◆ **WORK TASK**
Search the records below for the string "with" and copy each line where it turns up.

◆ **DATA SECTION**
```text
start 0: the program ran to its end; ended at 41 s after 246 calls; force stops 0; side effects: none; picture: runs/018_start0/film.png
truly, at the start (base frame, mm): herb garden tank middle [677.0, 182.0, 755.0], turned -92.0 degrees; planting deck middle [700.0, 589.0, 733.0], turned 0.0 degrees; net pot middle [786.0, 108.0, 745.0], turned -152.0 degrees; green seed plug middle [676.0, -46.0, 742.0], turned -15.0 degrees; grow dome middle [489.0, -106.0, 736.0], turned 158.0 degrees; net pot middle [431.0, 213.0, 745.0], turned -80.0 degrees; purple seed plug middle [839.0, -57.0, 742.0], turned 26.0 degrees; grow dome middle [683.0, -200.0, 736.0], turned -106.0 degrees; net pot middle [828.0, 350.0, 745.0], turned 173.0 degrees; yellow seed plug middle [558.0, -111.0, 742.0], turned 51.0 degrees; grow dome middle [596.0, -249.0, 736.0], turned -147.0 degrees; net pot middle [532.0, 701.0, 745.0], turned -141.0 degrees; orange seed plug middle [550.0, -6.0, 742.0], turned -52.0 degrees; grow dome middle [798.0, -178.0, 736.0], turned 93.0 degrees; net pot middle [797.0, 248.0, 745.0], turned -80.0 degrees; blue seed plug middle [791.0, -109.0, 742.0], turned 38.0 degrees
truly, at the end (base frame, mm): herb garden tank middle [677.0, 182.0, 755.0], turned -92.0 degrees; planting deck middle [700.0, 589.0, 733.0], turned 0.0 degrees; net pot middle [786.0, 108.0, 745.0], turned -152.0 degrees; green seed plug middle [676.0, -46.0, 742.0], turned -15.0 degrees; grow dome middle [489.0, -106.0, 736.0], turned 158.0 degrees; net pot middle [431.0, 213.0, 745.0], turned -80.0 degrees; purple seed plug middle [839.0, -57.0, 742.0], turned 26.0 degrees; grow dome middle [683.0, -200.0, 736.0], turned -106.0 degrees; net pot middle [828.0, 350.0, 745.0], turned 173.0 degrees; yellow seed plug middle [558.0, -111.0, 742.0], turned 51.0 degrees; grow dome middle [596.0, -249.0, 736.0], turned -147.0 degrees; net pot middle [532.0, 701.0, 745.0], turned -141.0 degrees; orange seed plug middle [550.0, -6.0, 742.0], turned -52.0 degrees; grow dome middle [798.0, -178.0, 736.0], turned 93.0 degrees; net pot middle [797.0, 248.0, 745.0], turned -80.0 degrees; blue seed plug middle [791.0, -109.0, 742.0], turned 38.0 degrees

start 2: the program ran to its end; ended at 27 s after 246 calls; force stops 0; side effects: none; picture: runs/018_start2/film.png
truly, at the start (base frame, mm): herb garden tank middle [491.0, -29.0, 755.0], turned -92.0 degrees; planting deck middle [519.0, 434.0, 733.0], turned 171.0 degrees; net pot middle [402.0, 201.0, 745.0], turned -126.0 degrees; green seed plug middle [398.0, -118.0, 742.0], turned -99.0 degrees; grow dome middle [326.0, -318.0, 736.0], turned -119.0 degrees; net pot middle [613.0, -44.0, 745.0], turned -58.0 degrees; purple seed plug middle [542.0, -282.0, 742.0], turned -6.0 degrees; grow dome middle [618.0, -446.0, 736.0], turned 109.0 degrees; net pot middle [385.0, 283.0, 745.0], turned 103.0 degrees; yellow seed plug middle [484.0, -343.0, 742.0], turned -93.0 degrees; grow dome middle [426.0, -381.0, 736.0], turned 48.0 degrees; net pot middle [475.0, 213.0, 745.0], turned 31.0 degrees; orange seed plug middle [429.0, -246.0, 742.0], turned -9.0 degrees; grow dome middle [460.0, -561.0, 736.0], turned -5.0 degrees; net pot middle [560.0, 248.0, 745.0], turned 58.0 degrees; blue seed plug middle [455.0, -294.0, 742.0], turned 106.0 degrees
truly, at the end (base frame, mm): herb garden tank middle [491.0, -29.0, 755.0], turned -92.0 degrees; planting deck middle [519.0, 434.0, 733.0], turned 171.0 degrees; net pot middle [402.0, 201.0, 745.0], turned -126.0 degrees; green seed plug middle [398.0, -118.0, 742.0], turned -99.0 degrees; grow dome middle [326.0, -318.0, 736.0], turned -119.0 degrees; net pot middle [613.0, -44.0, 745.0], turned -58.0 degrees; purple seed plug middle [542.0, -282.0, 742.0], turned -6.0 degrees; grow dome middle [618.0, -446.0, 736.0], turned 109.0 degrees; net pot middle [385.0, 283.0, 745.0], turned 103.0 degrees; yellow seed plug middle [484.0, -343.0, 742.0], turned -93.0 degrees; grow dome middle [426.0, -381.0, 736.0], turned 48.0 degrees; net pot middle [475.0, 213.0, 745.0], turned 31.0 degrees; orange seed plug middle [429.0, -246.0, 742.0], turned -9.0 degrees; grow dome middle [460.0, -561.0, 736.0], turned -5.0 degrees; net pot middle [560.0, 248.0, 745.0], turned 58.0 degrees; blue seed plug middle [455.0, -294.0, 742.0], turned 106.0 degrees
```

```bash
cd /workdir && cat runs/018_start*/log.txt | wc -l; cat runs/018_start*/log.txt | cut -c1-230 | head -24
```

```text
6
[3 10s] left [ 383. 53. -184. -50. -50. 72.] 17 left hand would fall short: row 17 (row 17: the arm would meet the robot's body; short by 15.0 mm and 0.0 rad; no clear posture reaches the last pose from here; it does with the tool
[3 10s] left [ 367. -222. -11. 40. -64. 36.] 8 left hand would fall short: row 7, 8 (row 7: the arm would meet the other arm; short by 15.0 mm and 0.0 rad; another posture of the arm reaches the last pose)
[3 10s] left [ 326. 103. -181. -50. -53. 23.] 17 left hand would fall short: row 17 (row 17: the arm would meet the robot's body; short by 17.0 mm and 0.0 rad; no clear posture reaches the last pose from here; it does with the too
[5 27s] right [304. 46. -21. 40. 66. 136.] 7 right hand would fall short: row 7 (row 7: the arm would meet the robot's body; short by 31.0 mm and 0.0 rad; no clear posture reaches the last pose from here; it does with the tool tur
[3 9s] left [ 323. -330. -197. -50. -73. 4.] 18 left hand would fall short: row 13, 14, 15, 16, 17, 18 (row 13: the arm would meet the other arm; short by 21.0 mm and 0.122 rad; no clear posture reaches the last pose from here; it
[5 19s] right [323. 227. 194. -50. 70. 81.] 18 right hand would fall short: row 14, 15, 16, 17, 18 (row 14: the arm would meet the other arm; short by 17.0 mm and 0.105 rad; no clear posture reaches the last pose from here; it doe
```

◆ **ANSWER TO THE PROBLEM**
[3 10s] left [ 383. 53. -184. -50. -50. 72.] 17 left hand would fall short: row 17 (row 17: the arm would meet the robot's body; short by 15.0 mm and 0.0 rad; no clear posture reaches the last pose from here; it does with the tool
[3 10s] left [ 326. 103. -181. -50. -53. 23.] 17 left hand would fall short: row 17 (row 17: the arm would meet the robot's body; short by 17.0 mm and 0.0 rad; no clear posture reaches the last pose from here; it does with the too
[5 27s] right [304. 46. -21. 40. 66. 136.] 7 right hand would fall short: row 7 (row 7: the arm would meet the robot's body; short by 31.0 mm and 0.0 rad; no clear posture reaches the last pose from here; it does with the tool tur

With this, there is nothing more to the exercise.